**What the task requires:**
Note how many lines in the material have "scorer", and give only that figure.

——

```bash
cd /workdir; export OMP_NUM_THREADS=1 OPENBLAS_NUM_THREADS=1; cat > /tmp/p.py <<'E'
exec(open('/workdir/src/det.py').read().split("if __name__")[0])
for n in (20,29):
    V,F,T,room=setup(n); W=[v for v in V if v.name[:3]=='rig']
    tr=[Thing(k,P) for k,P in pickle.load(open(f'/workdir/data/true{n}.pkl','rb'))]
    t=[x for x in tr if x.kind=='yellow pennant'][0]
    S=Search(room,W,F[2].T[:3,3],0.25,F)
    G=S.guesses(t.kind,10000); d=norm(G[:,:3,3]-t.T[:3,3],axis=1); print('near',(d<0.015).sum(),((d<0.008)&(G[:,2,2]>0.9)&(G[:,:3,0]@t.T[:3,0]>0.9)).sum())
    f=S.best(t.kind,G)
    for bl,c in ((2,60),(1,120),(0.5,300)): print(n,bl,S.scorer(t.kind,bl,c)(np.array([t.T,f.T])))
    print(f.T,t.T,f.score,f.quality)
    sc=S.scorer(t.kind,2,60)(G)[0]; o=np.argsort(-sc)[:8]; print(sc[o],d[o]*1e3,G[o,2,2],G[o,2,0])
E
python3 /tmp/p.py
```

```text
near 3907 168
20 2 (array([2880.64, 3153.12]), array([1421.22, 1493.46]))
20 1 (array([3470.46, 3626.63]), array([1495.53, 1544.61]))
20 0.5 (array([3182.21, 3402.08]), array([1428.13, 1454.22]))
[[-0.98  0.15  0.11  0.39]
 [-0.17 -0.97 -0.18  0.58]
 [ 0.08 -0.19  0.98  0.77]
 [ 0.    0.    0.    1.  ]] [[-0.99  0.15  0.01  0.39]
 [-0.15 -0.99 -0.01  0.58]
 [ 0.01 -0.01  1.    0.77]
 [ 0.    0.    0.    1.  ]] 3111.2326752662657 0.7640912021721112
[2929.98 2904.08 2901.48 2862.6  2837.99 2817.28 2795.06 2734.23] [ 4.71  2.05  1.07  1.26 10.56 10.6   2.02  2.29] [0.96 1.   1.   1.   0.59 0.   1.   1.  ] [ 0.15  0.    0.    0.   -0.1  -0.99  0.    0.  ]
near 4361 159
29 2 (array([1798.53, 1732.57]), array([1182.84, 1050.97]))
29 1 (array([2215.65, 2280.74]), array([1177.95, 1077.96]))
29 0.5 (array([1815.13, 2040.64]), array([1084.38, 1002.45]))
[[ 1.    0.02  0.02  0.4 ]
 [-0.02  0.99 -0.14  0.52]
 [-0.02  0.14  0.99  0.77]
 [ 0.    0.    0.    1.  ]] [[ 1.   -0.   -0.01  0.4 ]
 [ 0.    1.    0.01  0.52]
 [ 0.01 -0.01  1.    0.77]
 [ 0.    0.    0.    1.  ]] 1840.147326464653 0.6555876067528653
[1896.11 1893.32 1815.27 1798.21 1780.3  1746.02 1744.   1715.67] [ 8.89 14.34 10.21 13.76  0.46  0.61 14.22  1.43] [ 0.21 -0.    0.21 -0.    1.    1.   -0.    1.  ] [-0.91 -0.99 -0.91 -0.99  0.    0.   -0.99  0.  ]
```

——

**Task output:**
2